Di sisi yang lain, ia juga dapat masuk ke dalam sunnah ghoiru tasyri’iyyah, karena Nabi Saw. melakukannya dalam rangka menjalankan aktifitas sebagai manusia pada umumnya, hal ini sama dengan keterampilan Nabi Saw. di bidang perdagangan, pertanian, pengobatan dan sebagainya. Dalam diskursus ushul fiqh, sunnah ghoiru tasyri’iyyah ini tidak wajib diikuti karena karakter kemanusiaan akan berbeda satu sama lain, termasuk dalam hal ini adalah dominasi anggota bagian kiri bagi orang yang kidal. Sebagian pakar ada yang berpendapat bahwa sunnah jenis ini bisa bernilai pahala apabila ia dilakukan dalam rangka mengikuti tindak lampah Nabi Saw. (ittiba’), jadi yang dinilai adalah ittiba’-nya, bukan konkrit aktifitasnya.
Ketiga, sebelum beban hukum (taklif) diterapkan, fiqh yang kita kenal selama ini selalu memberikan doktrin bahwa seorang mukallaf harus mencapai batas kemampuan optimal agar ia masuk dalam jangkauan khitaabullah, mendapatkan pahala ketika berbuat baik dan berdosa ketika berbuat buruk. Kemampuan optimal ini jangkauannya mencakup segmen waktu, tempat dan usaha. Itulah mengapa, ada yang dinamakan masa fatrah karena dari segi waktu orang-orang di masa itu tidak menerima khitaabullah sama sekali.
Dari segi tempat, hal itu juga yang antara lain menghasilkan hukum fiqh terkait kebolehan seorang ummiy (orang yang tidak sempurna bacaan Al-Fatihah-nya) untuk mengimami shalat dikarenakan ia jauh dari komunitas orang-orang Islam. Asumsinya adalah ia yang jauh dari komunitas orang-orang Islam maka ia tidak memiliki kesempatan belajar guna memperbaiki bacaan Al-Fatihah-nya sehingga kemampuan optimal seorang ummiy ini dianggap hanya sampai batas ini saja. Sebaliknya, ketika ia berada dekat dalam komunitas orang-orang Islam maka kewajiban baginya adalah belajar dan memperbaiki bacaan, ia akan dianggap tidah sah shalatnya (bukan lagi hanya tidak boleh menjadi imam) sebab ia melakukan dosa lainnya yakni keengganannya untuk menaikkan statusnya menjadi lebih optimal.

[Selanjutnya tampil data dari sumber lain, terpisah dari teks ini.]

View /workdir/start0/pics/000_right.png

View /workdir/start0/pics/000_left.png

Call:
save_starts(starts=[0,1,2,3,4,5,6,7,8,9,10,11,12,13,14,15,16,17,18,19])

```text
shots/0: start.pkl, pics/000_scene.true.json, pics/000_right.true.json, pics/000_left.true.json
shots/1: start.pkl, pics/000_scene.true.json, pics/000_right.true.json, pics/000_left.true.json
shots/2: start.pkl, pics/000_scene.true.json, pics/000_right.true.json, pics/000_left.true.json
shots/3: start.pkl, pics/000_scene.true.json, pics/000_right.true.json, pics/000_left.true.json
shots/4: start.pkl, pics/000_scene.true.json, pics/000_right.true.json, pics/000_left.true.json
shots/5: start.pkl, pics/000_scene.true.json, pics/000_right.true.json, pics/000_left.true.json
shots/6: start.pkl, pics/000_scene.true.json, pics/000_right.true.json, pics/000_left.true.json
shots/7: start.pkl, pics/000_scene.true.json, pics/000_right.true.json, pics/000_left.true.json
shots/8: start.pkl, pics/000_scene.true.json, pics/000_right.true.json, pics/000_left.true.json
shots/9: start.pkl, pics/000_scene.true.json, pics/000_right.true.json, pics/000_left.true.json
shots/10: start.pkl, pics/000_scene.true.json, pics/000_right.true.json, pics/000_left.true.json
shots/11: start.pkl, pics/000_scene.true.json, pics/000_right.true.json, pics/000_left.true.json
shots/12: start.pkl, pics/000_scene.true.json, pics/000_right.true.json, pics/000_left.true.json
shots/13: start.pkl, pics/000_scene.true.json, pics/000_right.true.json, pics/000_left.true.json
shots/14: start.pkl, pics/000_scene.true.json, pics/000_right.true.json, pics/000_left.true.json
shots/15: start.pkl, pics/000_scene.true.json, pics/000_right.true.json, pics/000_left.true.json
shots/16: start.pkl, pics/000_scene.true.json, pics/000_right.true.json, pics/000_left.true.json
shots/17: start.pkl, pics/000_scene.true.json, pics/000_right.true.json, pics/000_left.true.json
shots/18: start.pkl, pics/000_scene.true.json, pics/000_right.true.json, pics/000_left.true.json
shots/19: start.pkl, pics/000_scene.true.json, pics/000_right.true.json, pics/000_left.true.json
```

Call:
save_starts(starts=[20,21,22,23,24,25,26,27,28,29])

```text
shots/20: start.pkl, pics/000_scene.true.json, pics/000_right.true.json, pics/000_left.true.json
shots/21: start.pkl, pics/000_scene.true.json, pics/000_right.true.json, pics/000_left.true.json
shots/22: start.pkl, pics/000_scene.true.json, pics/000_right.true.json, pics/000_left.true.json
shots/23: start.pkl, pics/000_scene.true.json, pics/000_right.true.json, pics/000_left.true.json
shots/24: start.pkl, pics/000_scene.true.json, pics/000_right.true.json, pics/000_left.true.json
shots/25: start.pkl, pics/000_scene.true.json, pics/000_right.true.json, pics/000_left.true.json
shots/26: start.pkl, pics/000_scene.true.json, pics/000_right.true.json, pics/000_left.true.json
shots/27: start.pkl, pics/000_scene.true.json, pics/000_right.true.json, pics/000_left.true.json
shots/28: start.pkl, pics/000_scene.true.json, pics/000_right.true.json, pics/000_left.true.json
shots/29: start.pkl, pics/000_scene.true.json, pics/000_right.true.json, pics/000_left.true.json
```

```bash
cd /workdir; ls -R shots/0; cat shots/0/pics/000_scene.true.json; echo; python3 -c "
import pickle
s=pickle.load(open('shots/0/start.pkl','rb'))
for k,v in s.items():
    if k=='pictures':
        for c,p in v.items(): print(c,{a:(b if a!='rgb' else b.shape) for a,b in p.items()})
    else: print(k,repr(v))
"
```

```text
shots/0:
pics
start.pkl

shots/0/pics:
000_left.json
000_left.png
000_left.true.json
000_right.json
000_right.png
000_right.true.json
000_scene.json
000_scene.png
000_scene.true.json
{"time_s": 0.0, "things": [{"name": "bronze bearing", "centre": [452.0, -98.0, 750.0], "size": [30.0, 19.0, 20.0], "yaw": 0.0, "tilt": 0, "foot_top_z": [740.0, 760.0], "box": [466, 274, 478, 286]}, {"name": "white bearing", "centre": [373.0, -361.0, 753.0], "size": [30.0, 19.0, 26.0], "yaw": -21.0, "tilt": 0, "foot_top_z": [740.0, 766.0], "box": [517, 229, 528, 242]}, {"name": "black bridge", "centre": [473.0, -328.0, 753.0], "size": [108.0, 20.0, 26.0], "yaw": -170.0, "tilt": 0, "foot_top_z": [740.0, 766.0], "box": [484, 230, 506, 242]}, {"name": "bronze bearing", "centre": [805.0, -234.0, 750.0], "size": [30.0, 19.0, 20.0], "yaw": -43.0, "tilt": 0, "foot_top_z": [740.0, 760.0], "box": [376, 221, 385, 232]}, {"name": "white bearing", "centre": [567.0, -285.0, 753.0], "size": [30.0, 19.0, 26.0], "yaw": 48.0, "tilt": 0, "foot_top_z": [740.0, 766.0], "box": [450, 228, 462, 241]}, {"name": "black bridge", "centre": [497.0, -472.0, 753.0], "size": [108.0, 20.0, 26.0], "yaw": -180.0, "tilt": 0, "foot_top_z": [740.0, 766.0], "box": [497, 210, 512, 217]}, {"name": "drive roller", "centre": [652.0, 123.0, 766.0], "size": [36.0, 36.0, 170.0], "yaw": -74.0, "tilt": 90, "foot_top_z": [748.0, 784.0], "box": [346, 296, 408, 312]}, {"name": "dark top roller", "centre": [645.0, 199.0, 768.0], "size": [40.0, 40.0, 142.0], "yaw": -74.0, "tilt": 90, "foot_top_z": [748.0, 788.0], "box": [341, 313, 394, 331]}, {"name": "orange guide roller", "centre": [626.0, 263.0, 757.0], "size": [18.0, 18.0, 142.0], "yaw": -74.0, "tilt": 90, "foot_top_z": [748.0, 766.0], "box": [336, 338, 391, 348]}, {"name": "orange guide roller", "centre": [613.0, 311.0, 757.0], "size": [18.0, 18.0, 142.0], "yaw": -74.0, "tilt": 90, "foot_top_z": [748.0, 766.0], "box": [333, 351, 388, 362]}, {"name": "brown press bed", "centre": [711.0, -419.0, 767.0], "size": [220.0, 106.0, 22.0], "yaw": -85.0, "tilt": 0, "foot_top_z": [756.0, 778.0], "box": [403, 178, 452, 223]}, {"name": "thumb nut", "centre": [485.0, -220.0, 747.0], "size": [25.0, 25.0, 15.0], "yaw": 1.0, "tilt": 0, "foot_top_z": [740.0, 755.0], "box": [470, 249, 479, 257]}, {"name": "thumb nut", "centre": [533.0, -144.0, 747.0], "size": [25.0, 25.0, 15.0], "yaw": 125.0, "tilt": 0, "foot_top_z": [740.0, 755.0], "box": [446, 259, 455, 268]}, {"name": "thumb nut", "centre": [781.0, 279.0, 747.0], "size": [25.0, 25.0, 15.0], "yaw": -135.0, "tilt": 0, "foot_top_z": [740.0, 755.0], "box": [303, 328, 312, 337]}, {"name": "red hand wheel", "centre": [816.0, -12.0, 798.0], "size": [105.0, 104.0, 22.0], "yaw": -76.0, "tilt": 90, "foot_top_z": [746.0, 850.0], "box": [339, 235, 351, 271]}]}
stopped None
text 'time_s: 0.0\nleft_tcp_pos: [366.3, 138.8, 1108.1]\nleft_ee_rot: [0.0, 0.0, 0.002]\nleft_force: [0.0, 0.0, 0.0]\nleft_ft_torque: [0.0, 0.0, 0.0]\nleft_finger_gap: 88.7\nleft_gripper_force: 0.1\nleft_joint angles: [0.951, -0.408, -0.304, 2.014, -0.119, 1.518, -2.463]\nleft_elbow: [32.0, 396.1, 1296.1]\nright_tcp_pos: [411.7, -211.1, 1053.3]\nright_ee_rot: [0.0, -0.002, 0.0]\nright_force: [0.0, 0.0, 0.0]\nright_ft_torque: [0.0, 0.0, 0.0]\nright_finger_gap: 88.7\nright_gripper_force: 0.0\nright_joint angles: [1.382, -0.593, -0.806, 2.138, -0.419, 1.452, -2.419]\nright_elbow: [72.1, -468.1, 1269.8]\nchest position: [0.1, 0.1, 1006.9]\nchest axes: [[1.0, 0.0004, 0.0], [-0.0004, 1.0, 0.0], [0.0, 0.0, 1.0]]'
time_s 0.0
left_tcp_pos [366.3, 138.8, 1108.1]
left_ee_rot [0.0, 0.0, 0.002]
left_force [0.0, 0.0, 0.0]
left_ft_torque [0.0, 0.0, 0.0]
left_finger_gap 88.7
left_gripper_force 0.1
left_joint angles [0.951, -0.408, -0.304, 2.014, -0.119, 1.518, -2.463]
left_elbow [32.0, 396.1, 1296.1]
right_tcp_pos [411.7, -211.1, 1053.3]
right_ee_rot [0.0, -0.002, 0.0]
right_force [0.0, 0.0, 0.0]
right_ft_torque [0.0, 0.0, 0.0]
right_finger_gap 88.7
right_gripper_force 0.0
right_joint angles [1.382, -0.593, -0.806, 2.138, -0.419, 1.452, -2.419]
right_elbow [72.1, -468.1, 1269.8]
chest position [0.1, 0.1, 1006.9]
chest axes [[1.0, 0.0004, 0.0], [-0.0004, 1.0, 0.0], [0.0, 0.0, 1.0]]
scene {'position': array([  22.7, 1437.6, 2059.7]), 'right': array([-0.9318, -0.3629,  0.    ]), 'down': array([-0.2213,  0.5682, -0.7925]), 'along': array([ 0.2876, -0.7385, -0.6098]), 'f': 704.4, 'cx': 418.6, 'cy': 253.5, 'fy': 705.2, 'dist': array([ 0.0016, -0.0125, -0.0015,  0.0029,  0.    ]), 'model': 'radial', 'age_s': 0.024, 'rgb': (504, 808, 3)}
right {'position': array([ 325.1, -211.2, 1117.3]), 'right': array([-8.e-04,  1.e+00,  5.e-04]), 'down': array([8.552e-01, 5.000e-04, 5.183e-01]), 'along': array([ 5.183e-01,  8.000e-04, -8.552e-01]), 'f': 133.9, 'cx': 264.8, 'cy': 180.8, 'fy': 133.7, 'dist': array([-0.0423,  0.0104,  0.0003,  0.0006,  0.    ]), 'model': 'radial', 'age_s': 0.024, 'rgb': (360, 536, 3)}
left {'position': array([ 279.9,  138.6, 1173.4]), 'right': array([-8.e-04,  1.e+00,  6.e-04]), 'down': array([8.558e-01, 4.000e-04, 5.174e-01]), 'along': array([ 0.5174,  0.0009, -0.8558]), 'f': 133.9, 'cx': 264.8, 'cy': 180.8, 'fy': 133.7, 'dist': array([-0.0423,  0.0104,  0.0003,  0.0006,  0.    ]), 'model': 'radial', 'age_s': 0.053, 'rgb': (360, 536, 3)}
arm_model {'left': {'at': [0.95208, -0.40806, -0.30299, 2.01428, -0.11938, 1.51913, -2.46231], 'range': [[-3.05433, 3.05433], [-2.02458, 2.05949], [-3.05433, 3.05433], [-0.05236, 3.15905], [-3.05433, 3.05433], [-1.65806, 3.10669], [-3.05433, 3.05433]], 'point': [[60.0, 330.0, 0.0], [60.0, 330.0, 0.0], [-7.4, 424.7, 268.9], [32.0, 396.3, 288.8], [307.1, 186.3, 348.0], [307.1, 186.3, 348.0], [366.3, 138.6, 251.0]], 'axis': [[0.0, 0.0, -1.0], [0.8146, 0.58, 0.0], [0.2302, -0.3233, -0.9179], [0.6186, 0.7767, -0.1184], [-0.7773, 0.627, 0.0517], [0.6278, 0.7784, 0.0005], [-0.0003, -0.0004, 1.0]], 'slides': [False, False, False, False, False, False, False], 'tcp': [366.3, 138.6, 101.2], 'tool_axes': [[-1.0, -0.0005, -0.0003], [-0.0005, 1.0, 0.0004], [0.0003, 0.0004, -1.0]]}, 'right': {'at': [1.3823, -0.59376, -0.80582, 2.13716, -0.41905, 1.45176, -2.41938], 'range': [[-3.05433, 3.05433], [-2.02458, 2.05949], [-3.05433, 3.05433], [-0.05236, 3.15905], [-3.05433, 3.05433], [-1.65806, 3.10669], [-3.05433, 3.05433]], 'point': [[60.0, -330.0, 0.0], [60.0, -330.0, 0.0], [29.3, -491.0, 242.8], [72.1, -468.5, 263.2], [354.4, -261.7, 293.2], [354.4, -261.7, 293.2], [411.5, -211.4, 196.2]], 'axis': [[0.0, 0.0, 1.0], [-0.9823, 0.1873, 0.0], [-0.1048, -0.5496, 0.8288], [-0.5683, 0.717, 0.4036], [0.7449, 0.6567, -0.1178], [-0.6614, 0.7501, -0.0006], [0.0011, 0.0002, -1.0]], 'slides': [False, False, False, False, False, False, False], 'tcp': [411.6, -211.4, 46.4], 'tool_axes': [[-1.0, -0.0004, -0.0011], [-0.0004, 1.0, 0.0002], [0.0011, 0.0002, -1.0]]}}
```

Dengan memakai sudut pandang usaha, kemudian terkonfirmasi juga terkait kebolehan orang cadel (pelat) untuk menjadi imam shalat (walaupun makruh) sebab dari segi usaha, kemampuan optimalnya adalah hanya sampai batas tersebut dan perlu diketahui orang cadel ini tidak bisa disamakan dengan kasus ummiy di atas karena proses untuk menjadi tidak cadel adalah sesuatu sangat sulit atau bahkan mustahil dilakukan, berbeda dengan ummiy yang masih ada harapan bacaannya menjadi lebih baik lagi selama ia mau belajar.
Akhirnya penulis hanya ingin mengatakan bahwa ternyata orang paham agama bukanlah orang yang tahu segalanya, mau tidak mau ia harus menggandeng dan mengakomodir pihak lain guna menyelesaikan sebuah permasalahan. Pada tulisan ini, pertanyaan besarnya adalah apakah menurut ilmu psikologi dan pola asuh anak modern, orang kidal ini bisa belajar dan memperbaiki diri agar ia lebih dominan menggunakan anggota tubuh kanan-nya? Jawaban dari pertanyaan inilah yang kemudian menentukan arah tulisan dan semoga kemajuan Islam selanjutnya. Semoga bermanfaat.